• Bulletproof Coffee, a “biohacking” wellness brand, is bringing a bottled version of buttered coffee to market.
• The ready-to-drink product will roll out to over 400 Whole Foods stores nationwide this fall.
• The drink taps into a Silicon Valley diet craze that has techies eating lots of fat.
This past week, I swapped my usual coffee order — unsweetened with cream — for a buttered alternative that promised to give me mental superpowers.
In September, wellness brand Bulletproof Coffee launched a ready-to-drink version of its famous buttered coffee drink. The high-fat beverage will arrive in more than 400 Whole Foods stores nationwide this fall.
Made with cold-brew coffee, grass-fed butter, and a proprietary “Brain Octane” oil derived from coconuts, Bulletproof Coffee claims to diminish brain fog and increase mental function and energy, in addition to delivering a caffeine jolt. The beverage has amassed a cult following despite little evidence it works.
An increasing number of Americans are filling up on fat in an attempt to live longer and better. A high-fat diet (also known as the ketogenic or “keto” diet in its extreme form) has been shown to promote weight loss, dull hunger, and stave off age-related diseases. It’s catching on in Silicon Valley, where tech workers often claim the pro-butter diet gives them a mental edge.

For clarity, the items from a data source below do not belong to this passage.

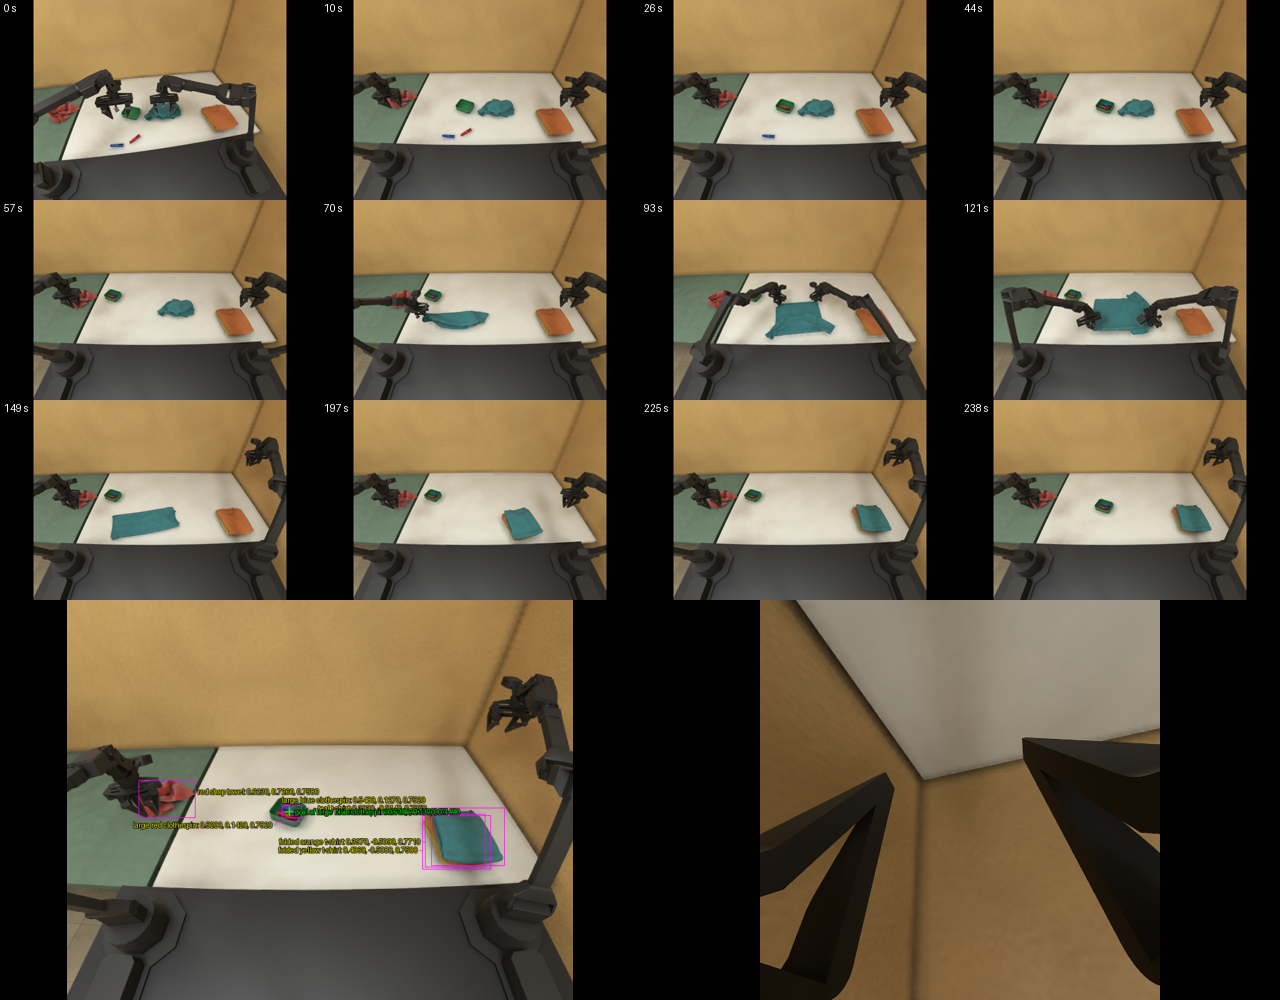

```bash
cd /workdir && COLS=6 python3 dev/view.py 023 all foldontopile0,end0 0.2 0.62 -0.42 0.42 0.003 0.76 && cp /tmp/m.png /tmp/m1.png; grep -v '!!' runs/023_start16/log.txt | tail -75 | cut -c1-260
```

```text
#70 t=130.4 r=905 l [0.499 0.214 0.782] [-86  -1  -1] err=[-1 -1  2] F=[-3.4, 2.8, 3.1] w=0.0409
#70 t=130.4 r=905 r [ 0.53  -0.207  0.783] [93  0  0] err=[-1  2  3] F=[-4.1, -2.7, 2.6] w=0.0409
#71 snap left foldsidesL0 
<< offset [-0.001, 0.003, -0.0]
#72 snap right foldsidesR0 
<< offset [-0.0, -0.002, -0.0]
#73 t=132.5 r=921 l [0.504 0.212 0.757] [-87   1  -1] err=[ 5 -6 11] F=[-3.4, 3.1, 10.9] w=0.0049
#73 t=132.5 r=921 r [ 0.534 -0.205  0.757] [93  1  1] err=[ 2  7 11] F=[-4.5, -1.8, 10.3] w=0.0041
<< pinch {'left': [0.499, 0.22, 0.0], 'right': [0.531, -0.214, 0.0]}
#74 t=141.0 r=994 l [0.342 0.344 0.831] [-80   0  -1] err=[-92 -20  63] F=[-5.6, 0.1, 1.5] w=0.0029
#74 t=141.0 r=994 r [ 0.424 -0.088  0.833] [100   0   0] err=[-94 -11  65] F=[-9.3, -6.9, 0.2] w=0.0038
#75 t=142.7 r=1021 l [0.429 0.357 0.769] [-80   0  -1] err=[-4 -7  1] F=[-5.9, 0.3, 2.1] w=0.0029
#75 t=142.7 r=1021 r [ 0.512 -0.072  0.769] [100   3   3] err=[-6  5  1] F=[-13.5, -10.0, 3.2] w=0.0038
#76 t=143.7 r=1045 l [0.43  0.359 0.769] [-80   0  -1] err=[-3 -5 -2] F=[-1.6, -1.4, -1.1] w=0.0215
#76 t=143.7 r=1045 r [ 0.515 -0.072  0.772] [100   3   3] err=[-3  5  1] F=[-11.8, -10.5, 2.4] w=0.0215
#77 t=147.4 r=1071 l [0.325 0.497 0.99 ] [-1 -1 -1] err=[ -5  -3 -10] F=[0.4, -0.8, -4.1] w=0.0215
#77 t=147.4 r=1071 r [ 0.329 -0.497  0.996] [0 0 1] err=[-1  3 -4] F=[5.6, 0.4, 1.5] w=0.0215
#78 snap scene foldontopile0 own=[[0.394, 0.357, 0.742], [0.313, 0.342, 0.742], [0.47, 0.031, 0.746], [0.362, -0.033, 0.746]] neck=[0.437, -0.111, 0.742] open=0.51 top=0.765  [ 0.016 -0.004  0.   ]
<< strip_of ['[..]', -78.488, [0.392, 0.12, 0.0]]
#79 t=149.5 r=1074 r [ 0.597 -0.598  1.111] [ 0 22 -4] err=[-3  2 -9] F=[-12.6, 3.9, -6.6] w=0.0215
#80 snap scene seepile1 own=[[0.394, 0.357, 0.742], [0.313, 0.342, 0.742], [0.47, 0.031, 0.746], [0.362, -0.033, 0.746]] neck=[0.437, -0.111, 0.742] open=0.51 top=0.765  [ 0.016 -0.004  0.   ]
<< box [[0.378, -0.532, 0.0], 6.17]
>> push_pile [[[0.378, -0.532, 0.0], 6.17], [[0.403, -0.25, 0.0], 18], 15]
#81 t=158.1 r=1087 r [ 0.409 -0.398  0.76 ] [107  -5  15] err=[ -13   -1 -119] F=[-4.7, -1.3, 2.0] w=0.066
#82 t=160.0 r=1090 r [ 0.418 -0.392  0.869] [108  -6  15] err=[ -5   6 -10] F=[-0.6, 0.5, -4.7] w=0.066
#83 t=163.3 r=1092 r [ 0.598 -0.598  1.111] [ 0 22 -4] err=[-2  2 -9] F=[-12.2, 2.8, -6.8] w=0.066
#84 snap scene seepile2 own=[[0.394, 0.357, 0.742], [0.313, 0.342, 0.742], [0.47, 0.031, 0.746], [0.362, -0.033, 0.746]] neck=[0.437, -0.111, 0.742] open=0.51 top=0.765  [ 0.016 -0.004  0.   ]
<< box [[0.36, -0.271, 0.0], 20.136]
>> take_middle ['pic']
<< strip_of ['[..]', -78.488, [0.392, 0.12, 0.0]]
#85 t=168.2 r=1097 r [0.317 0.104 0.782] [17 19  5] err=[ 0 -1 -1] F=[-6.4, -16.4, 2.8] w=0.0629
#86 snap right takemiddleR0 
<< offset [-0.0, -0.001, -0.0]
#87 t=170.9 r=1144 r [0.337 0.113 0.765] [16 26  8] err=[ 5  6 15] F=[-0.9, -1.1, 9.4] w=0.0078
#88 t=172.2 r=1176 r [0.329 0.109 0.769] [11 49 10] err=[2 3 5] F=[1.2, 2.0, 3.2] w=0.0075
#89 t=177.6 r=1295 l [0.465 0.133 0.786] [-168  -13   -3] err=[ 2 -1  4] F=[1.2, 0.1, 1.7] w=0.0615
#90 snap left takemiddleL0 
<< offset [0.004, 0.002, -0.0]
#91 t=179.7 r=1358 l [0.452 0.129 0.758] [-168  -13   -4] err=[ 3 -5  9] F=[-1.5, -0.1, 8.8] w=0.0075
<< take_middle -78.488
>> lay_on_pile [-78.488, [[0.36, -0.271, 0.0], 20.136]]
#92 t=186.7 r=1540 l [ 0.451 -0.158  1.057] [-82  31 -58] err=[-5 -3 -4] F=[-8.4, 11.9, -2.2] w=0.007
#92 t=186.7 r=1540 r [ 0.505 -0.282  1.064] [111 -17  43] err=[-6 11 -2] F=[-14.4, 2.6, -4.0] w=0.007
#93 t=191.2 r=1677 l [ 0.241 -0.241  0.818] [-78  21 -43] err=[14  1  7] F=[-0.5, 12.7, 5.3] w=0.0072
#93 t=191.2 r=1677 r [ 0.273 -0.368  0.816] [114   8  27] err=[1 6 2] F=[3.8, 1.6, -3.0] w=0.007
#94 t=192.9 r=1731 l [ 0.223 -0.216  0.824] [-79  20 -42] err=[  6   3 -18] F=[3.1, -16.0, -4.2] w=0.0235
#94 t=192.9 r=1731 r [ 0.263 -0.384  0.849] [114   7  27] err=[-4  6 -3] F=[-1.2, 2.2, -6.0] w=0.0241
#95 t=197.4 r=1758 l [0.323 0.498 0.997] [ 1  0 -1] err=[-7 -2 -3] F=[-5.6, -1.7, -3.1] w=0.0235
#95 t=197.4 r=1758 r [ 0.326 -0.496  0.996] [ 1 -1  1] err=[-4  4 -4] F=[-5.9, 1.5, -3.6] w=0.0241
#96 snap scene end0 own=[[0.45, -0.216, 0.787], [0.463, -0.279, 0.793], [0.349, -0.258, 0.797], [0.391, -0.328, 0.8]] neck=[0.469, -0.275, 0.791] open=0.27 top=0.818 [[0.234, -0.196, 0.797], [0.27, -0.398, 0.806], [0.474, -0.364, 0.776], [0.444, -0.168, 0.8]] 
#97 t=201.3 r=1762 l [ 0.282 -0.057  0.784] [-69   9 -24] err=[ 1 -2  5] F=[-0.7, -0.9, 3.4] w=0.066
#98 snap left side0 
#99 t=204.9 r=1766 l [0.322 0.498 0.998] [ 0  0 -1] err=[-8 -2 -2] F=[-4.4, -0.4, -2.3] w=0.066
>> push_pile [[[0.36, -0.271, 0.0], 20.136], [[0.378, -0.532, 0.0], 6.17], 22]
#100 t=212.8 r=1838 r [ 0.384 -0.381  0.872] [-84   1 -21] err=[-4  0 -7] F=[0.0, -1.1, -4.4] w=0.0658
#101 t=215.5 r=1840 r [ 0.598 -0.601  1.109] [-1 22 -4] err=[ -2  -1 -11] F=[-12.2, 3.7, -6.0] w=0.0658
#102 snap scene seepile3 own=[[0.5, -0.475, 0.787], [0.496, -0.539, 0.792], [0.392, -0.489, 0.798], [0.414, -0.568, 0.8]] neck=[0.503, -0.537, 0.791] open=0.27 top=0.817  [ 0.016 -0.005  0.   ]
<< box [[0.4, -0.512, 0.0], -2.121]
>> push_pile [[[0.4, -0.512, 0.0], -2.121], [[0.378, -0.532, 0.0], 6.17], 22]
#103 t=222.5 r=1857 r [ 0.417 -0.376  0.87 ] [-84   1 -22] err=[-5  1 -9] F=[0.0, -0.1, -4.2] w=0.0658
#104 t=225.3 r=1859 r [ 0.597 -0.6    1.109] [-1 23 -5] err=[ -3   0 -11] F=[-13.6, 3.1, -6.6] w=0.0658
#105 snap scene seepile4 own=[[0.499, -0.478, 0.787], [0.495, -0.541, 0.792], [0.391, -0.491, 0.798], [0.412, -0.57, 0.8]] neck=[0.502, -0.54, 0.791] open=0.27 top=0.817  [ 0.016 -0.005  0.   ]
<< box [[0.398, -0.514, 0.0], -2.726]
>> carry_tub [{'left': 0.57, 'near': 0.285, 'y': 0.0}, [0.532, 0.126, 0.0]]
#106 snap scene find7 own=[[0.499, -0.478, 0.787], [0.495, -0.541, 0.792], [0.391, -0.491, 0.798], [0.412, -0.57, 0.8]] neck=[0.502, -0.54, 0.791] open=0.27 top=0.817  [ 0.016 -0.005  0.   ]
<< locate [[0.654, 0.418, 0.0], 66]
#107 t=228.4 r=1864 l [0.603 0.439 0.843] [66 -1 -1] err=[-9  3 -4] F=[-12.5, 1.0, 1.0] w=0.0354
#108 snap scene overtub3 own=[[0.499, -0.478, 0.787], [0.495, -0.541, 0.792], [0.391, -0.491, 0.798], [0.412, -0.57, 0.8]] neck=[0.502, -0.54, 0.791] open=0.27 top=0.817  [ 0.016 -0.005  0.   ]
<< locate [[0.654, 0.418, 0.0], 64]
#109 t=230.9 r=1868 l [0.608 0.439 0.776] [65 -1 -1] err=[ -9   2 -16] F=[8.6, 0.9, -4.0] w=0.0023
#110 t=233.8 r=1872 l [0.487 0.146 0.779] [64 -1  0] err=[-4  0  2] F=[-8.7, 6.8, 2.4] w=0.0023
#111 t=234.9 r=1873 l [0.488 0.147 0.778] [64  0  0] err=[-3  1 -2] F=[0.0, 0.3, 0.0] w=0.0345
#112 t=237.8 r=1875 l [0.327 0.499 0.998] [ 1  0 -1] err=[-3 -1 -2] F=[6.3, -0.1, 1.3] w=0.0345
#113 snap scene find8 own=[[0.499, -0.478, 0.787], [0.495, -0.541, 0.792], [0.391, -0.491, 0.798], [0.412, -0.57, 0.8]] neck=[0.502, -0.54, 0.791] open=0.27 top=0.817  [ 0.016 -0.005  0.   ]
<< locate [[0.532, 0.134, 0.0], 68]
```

Earlier this year, I tried the keto diet for two months. After nearly a month of restricting my carbohydrate intake, I experienced increased energy and focus. I also lost weight.
Bulletproof Coffee has sold the ingredients needed to make buttered coffee separately for years, but the new carton format makes it more accessible for the company’s many sceptics. When I first heard about it, I hoped the drink would help me tap into the benefits of a keto diet.
Every morning this past week, I gave up Starbucks for a bottle of Bulletproof Coffee.
Bulletproof Coffee comes in four flavours: Original, Vanilla, Mocha, and Original with collagen protein. I expected it to taste like a creamy, indulgent coffee drink, but they tasted more watered down. The butter added a floral note to the aroma and made it more silky in texture.
The company behind Bulletproof Coffee, which is led by “biohacking” guru Dave Asprey, markets the drink like it’s a shortcut to a keto lifestyle.
“The ready-to-drink format provides sustainable energy from fats rather than sugar,” according to an email from a company spokesperson.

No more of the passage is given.